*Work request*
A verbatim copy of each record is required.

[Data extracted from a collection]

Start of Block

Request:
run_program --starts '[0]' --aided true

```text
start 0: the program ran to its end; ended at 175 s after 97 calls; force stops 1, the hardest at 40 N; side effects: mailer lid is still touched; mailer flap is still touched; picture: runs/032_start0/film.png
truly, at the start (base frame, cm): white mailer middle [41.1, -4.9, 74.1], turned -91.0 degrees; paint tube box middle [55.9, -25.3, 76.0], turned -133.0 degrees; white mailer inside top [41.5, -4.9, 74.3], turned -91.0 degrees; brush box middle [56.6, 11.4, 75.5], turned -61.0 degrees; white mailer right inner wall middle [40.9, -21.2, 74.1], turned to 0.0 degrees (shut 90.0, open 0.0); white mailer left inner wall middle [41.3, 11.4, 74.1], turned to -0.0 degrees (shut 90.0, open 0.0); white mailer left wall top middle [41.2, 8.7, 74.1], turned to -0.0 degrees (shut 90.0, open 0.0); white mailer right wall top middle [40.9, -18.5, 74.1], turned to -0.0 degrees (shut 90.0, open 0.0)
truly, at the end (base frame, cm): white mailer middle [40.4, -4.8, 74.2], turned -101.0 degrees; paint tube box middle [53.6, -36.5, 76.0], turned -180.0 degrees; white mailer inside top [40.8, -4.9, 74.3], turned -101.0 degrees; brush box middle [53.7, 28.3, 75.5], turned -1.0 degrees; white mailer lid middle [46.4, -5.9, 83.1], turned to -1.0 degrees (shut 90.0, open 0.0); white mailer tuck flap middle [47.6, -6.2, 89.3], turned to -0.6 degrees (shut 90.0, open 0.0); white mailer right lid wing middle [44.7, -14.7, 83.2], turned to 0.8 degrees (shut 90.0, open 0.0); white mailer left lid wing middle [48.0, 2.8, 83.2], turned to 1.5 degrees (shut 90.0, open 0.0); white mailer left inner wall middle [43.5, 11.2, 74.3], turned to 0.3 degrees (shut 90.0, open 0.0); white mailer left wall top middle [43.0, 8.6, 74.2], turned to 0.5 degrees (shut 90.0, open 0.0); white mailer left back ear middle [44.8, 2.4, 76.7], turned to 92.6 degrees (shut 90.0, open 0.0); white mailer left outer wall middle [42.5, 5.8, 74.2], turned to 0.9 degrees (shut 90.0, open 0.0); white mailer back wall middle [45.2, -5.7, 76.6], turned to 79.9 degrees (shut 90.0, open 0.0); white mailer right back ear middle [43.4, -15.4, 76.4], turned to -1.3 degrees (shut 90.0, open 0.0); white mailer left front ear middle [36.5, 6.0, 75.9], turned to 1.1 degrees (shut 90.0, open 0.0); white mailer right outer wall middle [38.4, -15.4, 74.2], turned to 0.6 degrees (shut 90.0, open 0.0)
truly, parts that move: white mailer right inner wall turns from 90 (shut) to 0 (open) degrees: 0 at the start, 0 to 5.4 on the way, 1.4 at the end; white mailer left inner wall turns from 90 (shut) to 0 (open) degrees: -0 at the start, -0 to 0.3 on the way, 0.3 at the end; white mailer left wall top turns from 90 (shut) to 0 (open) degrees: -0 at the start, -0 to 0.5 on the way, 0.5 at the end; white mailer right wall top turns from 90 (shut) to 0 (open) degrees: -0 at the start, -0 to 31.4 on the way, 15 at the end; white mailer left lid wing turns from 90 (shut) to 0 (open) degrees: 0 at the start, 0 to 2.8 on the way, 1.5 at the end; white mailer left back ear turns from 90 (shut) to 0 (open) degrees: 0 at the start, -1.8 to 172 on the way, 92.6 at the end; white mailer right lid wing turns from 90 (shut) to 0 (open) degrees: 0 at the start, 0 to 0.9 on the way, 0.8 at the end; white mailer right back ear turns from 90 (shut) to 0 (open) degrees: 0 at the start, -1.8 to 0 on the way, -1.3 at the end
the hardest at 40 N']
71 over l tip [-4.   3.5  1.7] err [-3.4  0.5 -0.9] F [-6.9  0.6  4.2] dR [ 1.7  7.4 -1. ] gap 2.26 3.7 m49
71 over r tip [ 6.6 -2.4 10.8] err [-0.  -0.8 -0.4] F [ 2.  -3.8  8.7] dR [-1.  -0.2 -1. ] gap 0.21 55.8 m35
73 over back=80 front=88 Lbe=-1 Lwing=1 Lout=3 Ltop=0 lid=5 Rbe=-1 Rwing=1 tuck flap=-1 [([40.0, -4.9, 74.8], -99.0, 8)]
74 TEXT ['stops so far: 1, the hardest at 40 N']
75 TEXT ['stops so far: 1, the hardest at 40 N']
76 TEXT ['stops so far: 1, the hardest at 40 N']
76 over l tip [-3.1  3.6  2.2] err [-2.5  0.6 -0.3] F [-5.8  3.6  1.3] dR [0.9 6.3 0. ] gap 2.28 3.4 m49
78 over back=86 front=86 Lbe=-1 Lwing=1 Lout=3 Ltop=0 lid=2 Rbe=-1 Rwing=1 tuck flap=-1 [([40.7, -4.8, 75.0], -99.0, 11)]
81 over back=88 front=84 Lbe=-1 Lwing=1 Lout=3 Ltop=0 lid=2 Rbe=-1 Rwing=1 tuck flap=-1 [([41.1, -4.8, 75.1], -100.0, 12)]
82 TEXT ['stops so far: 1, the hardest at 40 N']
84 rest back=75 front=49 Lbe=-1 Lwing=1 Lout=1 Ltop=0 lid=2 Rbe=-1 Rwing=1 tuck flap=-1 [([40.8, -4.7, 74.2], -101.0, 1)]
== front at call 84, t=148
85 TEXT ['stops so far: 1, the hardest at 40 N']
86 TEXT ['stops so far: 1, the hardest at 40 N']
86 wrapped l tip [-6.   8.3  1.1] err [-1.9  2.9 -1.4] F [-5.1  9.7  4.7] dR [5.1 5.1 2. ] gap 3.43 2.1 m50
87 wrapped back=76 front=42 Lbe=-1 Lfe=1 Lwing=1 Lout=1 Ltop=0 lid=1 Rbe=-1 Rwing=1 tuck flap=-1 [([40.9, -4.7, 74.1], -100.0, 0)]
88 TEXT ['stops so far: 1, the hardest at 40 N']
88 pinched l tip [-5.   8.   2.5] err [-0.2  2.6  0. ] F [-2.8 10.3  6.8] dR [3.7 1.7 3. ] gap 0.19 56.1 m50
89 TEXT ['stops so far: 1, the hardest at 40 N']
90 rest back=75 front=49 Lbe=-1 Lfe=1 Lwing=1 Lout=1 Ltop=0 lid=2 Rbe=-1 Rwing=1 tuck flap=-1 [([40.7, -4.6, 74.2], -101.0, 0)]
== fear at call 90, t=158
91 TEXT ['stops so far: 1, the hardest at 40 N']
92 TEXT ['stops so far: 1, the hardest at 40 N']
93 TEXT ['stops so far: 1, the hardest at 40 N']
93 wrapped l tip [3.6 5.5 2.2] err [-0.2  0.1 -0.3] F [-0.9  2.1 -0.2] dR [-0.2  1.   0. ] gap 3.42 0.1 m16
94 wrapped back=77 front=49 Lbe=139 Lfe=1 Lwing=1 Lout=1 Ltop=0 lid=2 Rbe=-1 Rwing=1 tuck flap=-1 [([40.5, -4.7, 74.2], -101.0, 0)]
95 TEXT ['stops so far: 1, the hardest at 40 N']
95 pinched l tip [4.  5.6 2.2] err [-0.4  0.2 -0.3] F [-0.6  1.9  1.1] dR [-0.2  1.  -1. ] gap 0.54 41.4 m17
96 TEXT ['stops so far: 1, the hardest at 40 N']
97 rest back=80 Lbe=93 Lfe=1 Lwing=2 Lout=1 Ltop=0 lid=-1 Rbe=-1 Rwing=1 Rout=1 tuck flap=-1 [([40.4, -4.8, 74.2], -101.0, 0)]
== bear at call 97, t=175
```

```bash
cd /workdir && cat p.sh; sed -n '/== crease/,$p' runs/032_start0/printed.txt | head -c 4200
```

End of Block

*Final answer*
Request:
run_program --starts '[0]' --aided true

```text
start 0: the program ran to its end; ended at 175 s after 97 calls; force stops 1, the hardest at 40 N; side effects: mailer lid is still touched; mailer flap is still touched; picture: runs/032_start0/film.png
truly, at the start (base frame, cm): white mailer middle [41.1, -4.9, 74.1], turned -91.0 degrees; paint tube box middle [55.9, -25.3, 76.0], turned -133.0 degrees; white mailer inside top [41.5, -4.9, 74.3], turned -91.0 degrees; brush box middle [56.6, 11.4, 75.5], turned -61.0 degrees; white mailer right inner wall middle [40.9, -21.2, 74.1], turned to 0.0 degrees (shut 90.0, open 0.0); white mailer left inner wall middle [41.3, 11.4, 74.1], turned to -0.0 degrees (shut 90.0, open 0.0); white mailer left wall top middle [41.2, 8.7, 74.1], turned to -0.0 degrees (shut 90.0, open 0.0); white mailer right wall top middle [40.9, -18.5, 74.1], turned to -0.0 degrees (shut 90.0, open 0.0)
truly, at the end (base frame, cm): white mailer middle [40.4, -4.8, 74.2], turned -101.0 degrees; paint tube box middle [53.6, -36.5, 76.0], turned -180.0 degrees; white mailer inside top [40.8, -4.9, 74.3], turned -101.0 degrees; brush box middle [53.7, 28.3, 75.5], turned -1.0 degrees; white mailer lid middle [46.4, -5.9, 83.1], turned to -1.0 degrees (shut 90.0, open 0.0); white mailer tuck flap middle [47.6, -6.2, 89.3], turned to -0.6 degrees (shut 90.0, open 0.0); white mailer right lid wing middle [44.7, -14.7, 83.2], turned to 0.8 degrees (shut 90.0, open 0.0); white mailer left lid wing middle [48.0, 2.8, 83.2], turned to 1.5 degrees (shut 90.0, open 0.0); white mailer left inner wall middle [43.5, 11.2, 74.3], turned to 0.3 degrees (shut 90.0, open 0.0); white mailer left wall top middle [43.0, 8.6, 74.2], turned to 0.5 degrees (shut 90.0, open 0.0); white mailer left back ear middle [44.8, 2.4, 76.7], turned to 92.6 degrees (shut 90.0, open 0.0); white mailer left outer wall middle [42.5, 5.8, 74.2], turned to 0.9 degrees (shut 90.0, open 0.0); white mailer back wall middle [45.2, -5.7, 76.6], turned to 79.9 degrees (shut 90.0, open 0.0); white mailer right back ear middle [43.4, -15.4, 76.4], turned to -1.3 degrees (shut 90.0, open 0.0); white mailer left front ear middle [36.5, 6.0, 75.9], turned to 1.1 degrees (shut 90.0, open 0.0); white mailer right outer wall middle [38.4, -15.4, 74.2], turned to 0.6 degrees (shut 90.0, open 0.0)
truly, parts that move: white mailer right inner wall turns from 90 (shut) to 0 (open) degrees: 0 at the start, 0 to 5.4 on the way, 1.4 at the end; white mailer left inner wall turns from 90 (shut) to 0 (open) degrees: -0 at the start, -0 to 0.3 on the way, 0.3 at the end; white mailer left wall top turns from 90 (shut) to 0 (open) degrees: -0 at the start, -0 to 0.5 on the way, 0.5 at the end; white mailer right wall top turns from 90 (shut) to 0 (open) degrees: -0 at the start, -0 to 31.4 on the way, 15 at the end; white mailer left lid wing turns from 90 (shut) to 0 (open) degrees: 0 at the start, 0 to 2.8 on the way, 1.5 at the end; white mailer left back ear turns from 90 (shut) to 0 (open) degrees: 0 at the start, -1.8 to 172 on the way, 92.6 at the end; white mailer right lid wing turns from 90 (shut) to 0 (open) degrees: 0 at the start, 0 to 0.9 on the way, 0.8 at the end; white mailer right back ear turns from 90 (shut) to 0 (open) degrees: 0 at the start, -1.8 to 0 on the way, -1.3 at the end
the hardest at 40 N']
71 over l tip [-4.   3.5  1.7] err [-3.4  0.5 -0.9] F [-6.9  0.6  4.2] dR [ 1.7  7.4 -1. ] gap 2.26 3.7 m49
71 over r tip [ 6.6 -2.4 10.8] err [-0.  -0.8 -0.4] F [ 2.  -3.8  8.7] dR [-1.  -0.2 -1. ] gap 0.21 55.8 m35
73 over back=80 front=88 Lbe=-1 Lwing=1 Lout=3 Ltop=0 lid=5 Rbe=-1 Rwing=1 tuck flap=-1 [([40.0, -4.9, 74.8], -99.0, 8)]
74 TEXT ['stops so far: 1, the hardest at 40 N']
75 TEXT ['stops so far: 1, the hardest at 40 N']
76 TEXT ['stops so far: 1, the hardest at 40 N']
76 over l tip [-3.1  3.6  2.2] err [-2.5  0.6 -0.3] F [-5.8  3.6  1.3] dR [0.9 6.3 0. ] gap 2.28 3.4 m49
78 over back=86 front=86 Lbe=-1 Lwing=1 Lout=3 Ltop=0 lid=2 Rbe=-1 Rwing=1 tuck flap=-1 [([40.7, -4.8, 75.0], -99.0, 11)]
81 over back=88 front=84 Lbe=-1 Lwing=1 Lout=3 Ltop=0 lid=2 Rbe=-1 Rwing=1 tuck flap=-1 [([41.1, -4.8, 75.1], -100.0, 12)]
82 TEXT ['stops so far: 1, the hardest at 40 N']
84 rest back=75 front=49 Lbe=-1 Lwing=1 Lout=1 Ltop=0 lid=2 Rbe=-1 Rwing=1 tuck flap=-1 [([40.8, -4.7, 74.2], -101.0, 1)]
== front at call 84, t=148
85 TEXT ['stops so far: 1, the hardest at 40 N']
86 TEXT ['stops so far: 1, the hardest at 40 N']
86 wrapped l tip [-6.   8.3  1.1] err [-1.9  2.9 -1.4] F [-5.1  9.7  4.7] dR [5.1 5.1 2. ] gap 3.43 2.1 m50
87 wrapped back=76 front=42 Lbe=-1 Lfe=1 Lwing=1 Lout=1 Ltop=0 lid=1 Rbe=-1 Rwing=1 tuck flap=-1 [([40.9, -4.7, 74.1], -100.0, 0)]
88 TEXT ['stops so far: 1, the hardest at 40 N']
88 pinched l tip [-5.   8.   2.5] err [-0.2  2.6  0. ] F [-2.8 10.3  6.8] dR [3.7 1.7 3. ] gap 0.19 56.1 m50
89 TEXT ['stops so far: 1, the hardest at 40 N']
90 rest back=75 front=49 Lbe=-1 Lfe=1 Lwing=1 Lout=1 Ltop=0 lid=2 Rbe=-1 Rwing=1 tuck flap=-1 [([40.7, -4.6, 74.2], -101.0, 0)]
== fear at call 90, t=158
91 TEXT ['stops so far: 1, the hardest at 40 N']
92 TEXT ['stops so far: 1, the hardest at 40 N']
93 TEXT ['stops so far: 1, the hardest at 40 N']
93 wrapped l tip [3.6 5.5 2.2] err [-0.2  0.1 -0.3] F [-0.9  2.1 -0.2] dR [-0.2  1.   0. ] gap 3.42 0.1 m16
94 wrapped back=77 front=49 Lbe=139 Lfe=1 Lwing=1 Lout=1 Ltop=0 lid=2 Rbe=-1 Rwing=1 tuck flap=-1 [([40.5, -4.7, 74.2], -101.0, 0)]
95 TEXT ['stops so far: 1, the hardest at 40 N']
95 pinched l tip [4.  5.6 2.2] err [-0.4  0.2 -0.3] F [-0.6  1.9  1.1] dR [-0.2  1.  -1. ] gap 0.54 41.4 m17
96 TEXT ['stops so far: 1, the hardest at 40 N']
97 rest back=80 Lbe=93 Lfe=1 Lwing=2 Lout=1 Ltop=0 lid=-1 Rbe=-1 Rwing=1 Rout=1 tuck flap=-1 [([40.4, -4.8, 74.2], -101.0, 0)]
== bear at call 97, t=175
```

```bash
cd /workdir && cat p.sh; sed -n '/== crease/,$p' runs/032_start0/printed.txt | head -c 4200
```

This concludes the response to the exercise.